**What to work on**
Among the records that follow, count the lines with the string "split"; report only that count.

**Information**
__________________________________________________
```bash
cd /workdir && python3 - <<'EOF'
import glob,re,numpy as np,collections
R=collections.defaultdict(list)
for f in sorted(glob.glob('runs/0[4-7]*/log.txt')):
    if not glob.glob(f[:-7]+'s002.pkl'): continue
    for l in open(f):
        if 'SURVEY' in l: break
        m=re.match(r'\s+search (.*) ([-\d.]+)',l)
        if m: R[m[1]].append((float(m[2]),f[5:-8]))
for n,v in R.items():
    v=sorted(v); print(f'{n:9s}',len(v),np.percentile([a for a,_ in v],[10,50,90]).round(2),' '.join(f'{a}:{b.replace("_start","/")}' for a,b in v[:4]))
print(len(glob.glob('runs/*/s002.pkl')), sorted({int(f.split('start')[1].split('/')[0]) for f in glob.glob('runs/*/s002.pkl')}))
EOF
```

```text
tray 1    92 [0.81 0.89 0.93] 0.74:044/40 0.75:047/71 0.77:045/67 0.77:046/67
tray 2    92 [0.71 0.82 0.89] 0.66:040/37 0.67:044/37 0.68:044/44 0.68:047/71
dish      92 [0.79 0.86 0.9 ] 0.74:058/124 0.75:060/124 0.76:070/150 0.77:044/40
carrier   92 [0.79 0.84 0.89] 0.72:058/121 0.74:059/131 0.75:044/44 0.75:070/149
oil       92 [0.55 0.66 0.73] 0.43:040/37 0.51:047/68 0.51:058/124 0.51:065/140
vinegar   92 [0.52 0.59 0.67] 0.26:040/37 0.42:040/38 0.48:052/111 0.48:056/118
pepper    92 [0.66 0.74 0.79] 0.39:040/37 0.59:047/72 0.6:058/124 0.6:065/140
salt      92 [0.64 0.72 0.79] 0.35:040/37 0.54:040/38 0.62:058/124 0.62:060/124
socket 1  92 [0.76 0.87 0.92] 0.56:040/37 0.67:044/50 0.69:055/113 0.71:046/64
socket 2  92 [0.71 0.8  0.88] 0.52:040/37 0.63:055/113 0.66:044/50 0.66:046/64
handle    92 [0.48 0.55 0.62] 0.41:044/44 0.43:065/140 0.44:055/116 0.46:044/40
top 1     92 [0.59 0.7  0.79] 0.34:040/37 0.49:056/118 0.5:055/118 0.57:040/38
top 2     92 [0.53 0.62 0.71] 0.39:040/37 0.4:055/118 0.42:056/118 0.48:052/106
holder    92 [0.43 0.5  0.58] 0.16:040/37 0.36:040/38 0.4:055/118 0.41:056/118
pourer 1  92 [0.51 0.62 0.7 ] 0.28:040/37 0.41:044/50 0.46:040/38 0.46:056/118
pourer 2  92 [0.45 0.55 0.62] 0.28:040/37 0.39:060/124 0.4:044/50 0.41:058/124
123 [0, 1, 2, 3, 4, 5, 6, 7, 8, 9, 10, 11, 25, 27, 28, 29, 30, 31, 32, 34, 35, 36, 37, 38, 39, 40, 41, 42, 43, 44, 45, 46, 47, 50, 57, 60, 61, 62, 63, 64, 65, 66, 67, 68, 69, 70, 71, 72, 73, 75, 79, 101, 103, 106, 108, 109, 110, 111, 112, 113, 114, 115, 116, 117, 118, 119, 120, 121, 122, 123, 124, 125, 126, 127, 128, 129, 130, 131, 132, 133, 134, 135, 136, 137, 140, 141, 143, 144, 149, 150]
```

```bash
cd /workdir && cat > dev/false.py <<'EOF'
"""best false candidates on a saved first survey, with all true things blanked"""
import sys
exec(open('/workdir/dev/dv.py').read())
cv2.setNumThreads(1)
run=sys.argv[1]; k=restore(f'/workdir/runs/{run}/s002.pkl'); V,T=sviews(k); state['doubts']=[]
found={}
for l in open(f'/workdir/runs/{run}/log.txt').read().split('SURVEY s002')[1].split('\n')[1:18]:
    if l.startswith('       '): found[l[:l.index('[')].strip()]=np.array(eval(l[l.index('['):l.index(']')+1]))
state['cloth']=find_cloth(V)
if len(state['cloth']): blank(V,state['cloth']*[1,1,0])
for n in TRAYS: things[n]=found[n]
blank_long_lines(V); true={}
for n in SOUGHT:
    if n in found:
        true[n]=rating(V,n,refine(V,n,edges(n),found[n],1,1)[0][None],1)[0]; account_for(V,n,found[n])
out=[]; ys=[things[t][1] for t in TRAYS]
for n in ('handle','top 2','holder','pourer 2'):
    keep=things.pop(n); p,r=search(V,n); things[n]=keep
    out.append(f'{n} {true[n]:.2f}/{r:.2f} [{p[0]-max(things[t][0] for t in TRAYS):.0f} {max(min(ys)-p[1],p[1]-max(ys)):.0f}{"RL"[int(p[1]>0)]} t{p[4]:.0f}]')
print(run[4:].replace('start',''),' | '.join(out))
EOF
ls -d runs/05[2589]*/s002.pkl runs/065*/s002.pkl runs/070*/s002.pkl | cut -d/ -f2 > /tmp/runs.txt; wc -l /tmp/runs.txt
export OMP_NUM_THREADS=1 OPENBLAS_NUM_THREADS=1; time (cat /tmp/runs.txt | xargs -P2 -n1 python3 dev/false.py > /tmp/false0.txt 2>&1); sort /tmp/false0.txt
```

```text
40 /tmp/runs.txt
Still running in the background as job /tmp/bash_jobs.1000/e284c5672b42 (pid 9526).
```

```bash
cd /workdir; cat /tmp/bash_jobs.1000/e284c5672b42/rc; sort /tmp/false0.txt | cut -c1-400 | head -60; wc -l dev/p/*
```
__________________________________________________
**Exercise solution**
2